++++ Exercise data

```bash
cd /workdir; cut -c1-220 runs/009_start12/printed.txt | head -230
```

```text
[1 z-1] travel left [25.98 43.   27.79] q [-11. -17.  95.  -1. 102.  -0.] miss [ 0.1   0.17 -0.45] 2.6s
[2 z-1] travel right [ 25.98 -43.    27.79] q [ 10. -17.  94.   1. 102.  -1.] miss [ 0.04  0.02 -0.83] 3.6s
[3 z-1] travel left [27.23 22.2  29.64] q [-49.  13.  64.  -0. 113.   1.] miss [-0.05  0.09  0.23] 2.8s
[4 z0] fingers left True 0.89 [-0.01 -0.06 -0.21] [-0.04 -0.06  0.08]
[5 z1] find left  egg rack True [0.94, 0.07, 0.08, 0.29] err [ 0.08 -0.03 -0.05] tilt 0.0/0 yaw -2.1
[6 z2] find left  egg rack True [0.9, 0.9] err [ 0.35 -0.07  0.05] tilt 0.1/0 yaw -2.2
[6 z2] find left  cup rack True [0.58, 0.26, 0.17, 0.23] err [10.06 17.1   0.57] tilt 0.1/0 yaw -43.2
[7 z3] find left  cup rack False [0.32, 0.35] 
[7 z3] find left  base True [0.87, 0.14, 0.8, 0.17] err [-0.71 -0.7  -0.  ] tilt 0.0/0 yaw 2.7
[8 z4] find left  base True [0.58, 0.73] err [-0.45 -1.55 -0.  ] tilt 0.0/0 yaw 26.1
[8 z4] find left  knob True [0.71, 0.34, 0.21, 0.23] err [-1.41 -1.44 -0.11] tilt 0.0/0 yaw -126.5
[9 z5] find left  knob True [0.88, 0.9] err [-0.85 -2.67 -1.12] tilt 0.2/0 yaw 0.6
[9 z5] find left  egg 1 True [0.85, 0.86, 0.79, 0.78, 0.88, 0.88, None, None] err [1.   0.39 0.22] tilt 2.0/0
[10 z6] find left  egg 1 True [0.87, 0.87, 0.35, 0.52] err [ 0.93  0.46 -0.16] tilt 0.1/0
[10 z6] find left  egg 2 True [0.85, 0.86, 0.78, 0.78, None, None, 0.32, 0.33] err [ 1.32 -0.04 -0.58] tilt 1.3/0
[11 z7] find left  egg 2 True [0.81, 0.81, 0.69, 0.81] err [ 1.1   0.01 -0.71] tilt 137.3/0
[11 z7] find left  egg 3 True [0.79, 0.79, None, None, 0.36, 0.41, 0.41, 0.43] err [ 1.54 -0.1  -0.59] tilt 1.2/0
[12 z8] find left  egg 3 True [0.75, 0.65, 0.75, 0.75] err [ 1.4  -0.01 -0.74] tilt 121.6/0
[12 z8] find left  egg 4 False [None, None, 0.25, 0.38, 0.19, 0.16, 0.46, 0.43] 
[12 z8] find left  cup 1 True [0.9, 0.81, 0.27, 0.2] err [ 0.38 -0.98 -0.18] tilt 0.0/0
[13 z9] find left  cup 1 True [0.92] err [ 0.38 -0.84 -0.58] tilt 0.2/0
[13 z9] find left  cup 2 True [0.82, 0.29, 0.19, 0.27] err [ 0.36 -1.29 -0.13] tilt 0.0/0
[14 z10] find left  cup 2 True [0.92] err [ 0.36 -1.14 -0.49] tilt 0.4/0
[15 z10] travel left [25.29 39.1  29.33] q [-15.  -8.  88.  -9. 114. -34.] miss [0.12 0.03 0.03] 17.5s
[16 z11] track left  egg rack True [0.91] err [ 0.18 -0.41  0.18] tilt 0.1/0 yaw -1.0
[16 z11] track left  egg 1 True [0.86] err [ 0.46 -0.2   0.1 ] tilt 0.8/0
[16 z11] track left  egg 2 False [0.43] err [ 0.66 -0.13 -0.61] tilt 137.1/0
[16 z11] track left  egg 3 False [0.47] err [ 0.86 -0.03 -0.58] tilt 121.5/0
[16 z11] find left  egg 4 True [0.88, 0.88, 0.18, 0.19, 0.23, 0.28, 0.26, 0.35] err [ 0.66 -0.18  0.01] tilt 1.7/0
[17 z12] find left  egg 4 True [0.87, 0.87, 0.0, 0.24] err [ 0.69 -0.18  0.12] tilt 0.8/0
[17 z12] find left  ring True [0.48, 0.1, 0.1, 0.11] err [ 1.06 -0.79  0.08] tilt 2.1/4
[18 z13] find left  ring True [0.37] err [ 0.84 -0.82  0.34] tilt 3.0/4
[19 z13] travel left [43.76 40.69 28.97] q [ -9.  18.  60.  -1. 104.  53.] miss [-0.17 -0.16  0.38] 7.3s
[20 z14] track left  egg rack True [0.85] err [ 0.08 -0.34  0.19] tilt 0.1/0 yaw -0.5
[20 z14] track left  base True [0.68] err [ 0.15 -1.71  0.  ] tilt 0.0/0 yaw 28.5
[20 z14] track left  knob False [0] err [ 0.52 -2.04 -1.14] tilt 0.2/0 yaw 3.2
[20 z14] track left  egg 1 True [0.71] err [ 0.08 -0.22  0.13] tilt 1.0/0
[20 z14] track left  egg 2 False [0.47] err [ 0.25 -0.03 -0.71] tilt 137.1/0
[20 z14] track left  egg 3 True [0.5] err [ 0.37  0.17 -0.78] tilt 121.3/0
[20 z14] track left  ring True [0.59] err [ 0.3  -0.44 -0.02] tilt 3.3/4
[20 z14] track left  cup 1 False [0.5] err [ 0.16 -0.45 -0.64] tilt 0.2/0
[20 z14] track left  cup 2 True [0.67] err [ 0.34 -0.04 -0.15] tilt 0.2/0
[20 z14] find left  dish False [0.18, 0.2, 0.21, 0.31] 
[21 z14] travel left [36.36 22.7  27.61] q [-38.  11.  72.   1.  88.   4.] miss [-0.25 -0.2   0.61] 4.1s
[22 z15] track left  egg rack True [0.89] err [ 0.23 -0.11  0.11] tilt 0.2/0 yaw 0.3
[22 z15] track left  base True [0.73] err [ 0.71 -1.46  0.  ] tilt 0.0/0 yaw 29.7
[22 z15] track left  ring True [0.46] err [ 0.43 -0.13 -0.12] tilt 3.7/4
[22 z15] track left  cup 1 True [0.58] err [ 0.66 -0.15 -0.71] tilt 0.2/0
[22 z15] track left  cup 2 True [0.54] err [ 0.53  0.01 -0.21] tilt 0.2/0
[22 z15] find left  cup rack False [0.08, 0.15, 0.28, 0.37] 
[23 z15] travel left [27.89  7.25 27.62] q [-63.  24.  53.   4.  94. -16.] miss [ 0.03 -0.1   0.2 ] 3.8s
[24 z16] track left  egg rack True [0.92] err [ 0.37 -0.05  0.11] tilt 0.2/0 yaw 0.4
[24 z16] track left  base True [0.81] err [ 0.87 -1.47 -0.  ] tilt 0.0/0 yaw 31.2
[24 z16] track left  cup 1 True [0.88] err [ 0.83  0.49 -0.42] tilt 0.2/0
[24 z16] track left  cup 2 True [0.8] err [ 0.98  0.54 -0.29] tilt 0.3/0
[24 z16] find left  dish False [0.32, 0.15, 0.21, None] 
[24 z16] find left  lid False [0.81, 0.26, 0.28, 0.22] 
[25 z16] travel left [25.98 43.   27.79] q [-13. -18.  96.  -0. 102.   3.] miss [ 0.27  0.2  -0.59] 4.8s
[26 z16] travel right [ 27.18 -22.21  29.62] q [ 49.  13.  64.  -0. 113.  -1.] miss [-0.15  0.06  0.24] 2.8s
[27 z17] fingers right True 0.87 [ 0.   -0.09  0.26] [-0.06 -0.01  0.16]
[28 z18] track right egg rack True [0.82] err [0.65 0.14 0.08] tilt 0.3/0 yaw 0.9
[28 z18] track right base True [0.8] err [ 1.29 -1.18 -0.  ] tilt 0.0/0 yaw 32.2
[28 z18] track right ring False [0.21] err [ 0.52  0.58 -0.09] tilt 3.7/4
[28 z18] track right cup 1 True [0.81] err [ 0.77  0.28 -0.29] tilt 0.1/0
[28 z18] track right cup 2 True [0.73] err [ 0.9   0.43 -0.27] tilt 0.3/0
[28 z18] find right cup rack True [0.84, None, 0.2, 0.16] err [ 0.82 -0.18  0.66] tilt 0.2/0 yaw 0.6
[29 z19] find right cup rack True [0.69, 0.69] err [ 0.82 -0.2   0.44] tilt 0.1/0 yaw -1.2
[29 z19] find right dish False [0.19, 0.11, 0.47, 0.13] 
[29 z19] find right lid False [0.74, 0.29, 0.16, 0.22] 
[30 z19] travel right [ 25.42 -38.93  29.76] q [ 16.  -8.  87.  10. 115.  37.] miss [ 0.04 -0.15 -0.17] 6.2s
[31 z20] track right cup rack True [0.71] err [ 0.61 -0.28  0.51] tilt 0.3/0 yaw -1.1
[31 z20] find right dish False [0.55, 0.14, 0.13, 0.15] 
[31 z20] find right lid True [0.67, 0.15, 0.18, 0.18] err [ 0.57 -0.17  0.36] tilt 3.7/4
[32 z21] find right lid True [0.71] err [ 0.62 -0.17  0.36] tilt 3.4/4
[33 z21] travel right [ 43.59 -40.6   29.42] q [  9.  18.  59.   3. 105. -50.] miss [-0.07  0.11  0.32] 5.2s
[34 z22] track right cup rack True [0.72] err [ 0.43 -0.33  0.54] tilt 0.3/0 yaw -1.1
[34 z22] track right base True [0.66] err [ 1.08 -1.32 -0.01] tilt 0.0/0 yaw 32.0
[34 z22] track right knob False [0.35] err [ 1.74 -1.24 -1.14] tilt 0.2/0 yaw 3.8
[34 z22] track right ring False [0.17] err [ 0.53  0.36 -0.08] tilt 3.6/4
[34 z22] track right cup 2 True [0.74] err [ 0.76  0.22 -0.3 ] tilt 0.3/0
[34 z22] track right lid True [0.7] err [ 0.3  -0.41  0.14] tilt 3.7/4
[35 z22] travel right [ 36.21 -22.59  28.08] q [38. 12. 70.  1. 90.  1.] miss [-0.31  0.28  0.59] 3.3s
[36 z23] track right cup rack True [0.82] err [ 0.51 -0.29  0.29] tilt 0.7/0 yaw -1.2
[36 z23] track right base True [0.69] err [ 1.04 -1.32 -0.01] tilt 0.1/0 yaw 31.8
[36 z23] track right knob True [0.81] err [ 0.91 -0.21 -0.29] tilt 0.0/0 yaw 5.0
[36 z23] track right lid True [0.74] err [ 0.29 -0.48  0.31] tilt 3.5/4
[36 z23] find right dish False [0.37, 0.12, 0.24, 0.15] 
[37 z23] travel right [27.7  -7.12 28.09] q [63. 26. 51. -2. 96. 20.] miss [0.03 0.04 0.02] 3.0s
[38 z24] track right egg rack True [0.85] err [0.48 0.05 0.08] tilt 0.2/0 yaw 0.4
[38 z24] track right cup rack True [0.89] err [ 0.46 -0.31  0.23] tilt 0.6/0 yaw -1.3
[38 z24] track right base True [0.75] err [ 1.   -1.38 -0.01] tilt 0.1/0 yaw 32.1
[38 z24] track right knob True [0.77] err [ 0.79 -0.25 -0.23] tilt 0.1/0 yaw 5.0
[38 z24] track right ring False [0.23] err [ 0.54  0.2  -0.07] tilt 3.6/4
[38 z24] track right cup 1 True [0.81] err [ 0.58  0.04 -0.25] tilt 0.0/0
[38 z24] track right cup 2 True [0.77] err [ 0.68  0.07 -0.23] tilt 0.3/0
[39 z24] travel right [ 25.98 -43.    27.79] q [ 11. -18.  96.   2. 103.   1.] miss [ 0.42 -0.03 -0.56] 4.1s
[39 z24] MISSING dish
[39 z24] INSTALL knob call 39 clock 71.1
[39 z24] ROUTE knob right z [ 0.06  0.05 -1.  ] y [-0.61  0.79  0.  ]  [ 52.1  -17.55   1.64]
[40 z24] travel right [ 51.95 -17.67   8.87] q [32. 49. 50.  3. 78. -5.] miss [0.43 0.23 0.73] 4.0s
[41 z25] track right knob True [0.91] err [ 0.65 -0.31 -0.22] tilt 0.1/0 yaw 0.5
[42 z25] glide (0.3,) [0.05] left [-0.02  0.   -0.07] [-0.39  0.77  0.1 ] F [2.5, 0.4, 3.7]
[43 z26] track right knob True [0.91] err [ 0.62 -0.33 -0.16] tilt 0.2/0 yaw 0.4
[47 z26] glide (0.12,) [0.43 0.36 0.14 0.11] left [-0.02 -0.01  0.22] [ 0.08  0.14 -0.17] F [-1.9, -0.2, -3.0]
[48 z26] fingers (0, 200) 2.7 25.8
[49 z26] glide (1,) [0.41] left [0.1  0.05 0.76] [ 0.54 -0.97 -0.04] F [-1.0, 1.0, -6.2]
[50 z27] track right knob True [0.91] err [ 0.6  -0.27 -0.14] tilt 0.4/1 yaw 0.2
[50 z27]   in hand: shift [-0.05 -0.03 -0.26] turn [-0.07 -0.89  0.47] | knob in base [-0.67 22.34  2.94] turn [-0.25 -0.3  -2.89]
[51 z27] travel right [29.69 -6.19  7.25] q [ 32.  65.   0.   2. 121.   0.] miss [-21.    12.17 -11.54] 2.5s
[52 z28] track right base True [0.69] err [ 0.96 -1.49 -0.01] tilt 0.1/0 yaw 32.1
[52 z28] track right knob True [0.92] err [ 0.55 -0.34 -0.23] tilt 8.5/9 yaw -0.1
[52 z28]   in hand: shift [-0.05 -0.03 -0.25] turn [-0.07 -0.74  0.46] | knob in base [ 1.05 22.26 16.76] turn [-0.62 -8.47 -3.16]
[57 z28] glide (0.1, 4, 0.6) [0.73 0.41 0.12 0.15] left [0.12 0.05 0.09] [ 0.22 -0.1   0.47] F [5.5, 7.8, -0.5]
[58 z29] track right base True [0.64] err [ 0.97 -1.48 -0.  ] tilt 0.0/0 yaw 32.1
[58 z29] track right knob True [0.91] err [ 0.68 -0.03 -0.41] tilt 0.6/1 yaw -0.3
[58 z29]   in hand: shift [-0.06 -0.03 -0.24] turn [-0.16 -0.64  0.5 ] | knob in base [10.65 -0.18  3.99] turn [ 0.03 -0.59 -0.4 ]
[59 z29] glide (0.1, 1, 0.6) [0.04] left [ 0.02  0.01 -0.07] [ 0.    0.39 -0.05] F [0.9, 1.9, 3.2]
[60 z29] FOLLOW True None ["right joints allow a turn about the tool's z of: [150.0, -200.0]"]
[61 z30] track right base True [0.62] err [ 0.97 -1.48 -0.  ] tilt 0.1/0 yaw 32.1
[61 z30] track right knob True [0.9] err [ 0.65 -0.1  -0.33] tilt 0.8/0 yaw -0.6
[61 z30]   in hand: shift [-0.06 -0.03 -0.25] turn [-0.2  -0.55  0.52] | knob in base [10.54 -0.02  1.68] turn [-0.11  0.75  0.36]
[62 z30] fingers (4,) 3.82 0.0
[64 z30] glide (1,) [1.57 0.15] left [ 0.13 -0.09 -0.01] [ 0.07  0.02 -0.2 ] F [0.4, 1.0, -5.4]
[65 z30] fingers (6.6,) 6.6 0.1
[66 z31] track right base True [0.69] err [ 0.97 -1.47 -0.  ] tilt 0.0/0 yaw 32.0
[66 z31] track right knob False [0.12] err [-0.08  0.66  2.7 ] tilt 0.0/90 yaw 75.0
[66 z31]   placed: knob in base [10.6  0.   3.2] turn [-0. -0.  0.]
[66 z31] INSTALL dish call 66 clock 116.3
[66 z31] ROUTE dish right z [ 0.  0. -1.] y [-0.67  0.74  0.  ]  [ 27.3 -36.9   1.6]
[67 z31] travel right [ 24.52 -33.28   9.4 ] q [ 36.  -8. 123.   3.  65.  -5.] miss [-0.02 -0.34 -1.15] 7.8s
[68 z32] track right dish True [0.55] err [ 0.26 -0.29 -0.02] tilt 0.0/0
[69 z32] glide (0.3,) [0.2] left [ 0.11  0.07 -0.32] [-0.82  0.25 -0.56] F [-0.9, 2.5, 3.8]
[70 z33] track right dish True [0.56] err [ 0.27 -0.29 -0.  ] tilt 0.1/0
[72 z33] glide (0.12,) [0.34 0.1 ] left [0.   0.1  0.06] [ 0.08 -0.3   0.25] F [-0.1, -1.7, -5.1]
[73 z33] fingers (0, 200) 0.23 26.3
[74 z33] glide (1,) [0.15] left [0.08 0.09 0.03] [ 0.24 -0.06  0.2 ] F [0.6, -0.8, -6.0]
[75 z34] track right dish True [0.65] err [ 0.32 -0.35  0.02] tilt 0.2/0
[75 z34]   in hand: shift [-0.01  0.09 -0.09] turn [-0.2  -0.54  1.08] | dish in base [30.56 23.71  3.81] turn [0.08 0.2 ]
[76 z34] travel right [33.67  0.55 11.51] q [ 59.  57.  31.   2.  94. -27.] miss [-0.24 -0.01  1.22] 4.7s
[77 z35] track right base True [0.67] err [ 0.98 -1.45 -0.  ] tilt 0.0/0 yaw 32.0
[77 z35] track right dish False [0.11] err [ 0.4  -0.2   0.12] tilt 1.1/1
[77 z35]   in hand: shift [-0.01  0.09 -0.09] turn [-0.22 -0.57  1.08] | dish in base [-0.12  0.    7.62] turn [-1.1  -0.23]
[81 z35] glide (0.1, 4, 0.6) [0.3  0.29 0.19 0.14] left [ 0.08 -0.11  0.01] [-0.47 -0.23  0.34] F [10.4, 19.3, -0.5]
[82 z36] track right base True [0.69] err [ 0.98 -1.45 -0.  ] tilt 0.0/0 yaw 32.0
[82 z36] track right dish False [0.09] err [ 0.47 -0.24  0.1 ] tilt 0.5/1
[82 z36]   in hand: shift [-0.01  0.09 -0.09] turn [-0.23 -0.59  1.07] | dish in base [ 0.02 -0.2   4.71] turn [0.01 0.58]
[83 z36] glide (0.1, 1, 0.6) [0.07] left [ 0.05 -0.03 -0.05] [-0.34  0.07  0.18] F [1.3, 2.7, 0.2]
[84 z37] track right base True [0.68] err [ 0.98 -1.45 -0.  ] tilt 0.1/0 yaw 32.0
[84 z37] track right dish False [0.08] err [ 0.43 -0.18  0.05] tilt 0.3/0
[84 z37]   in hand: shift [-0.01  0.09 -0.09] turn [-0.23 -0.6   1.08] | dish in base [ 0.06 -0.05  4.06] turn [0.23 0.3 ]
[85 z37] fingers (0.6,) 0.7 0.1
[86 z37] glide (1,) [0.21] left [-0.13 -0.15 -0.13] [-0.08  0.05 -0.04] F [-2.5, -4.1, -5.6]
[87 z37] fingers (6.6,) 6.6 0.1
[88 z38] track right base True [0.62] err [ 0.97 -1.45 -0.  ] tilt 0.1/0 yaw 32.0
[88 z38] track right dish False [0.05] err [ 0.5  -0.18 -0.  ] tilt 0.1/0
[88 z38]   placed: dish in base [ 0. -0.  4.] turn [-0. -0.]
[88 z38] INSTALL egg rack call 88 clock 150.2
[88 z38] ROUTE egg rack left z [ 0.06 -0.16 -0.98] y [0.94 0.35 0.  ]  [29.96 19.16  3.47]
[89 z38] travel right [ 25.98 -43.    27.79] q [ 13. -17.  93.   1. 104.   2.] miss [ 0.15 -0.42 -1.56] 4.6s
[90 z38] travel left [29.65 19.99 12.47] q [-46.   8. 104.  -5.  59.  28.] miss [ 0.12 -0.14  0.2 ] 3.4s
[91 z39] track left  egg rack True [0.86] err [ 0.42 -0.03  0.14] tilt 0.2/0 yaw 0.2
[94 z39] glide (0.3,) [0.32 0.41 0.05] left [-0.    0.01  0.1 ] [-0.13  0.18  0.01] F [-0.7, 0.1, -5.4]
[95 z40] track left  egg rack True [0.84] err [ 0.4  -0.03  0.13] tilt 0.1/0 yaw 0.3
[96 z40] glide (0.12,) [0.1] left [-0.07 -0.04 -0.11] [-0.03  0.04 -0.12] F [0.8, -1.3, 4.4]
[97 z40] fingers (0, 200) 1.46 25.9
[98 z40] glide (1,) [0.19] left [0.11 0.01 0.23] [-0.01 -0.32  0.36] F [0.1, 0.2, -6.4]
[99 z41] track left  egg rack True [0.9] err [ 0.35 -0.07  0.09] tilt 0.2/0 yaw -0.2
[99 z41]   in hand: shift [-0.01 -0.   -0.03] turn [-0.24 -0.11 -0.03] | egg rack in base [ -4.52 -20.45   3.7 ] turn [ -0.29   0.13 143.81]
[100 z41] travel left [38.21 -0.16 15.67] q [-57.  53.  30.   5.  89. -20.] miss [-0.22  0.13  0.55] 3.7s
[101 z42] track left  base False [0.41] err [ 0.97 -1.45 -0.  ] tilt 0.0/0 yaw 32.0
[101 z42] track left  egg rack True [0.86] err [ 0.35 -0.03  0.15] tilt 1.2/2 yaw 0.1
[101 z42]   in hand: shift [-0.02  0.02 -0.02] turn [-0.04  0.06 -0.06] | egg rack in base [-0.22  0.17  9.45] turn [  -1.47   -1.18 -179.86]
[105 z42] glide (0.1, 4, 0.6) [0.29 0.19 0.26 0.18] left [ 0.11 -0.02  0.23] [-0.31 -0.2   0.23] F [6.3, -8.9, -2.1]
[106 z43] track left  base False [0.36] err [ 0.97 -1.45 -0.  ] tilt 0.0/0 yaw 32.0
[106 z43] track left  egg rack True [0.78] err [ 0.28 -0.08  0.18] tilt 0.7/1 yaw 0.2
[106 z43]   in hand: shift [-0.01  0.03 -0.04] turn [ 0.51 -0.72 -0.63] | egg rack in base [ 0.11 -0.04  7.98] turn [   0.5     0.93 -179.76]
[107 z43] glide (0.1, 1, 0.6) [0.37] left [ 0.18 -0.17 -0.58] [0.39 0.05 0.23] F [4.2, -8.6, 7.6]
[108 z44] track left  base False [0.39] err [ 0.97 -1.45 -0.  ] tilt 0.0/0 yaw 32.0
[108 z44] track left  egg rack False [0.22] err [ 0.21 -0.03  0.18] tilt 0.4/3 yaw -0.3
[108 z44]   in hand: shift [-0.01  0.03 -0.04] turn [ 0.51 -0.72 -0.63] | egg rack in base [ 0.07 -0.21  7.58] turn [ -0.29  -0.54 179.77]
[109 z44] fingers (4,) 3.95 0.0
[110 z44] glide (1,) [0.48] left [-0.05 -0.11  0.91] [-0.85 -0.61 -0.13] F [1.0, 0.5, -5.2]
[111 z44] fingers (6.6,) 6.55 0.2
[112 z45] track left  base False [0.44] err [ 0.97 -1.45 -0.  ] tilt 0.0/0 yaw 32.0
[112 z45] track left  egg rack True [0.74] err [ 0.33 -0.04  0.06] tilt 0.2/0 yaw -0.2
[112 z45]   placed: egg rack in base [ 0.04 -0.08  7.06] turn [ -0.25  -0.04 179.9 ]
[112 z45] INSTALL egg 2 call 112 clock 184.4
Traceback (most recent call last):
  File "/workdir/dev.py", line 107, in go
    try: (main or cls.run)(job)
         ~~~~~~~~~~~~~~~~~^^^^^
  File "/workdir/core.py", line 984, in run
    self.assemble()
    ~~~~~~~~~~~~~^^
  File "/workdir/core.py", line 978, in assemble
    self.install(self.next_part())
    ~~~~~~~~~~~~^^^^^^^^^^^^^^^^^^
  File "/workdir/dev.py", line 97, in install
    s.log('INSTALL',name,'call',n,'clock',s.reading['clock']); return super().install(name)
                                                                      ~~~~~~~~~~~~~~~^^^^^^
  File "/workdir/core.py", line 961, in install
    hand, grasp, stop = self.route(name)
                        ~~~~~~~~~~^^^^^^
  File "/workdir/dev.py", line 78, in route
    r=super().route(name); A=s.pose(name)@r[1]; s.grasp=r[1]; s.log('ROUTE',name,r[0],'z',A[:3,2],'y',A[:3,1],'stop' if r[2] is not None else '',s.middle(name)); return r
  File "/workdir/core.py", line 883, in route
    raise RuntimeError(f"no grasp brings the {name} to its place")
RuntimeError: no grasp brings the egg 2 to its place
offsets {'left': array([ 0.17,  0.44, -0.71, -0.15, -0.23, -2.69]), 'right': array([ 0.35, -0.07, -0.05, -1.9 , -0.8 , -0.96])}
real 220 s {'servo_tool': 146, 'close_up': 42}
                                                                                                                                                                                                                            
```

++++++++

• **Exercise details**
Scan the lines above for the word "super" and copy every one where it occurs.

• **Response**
    s.log('INSTALL',name,'call',n,'clock',s.reading['clock']); return super().install(name)
    r=super().route(name); A=s.pose(name)@r[1]; s.grasp=r[1]; s.log('ROUTE',name,r[0],'z',A[:3,2],'y',A[:3,1],'stop' if r[2] is not None else '',s.middle(name)); return r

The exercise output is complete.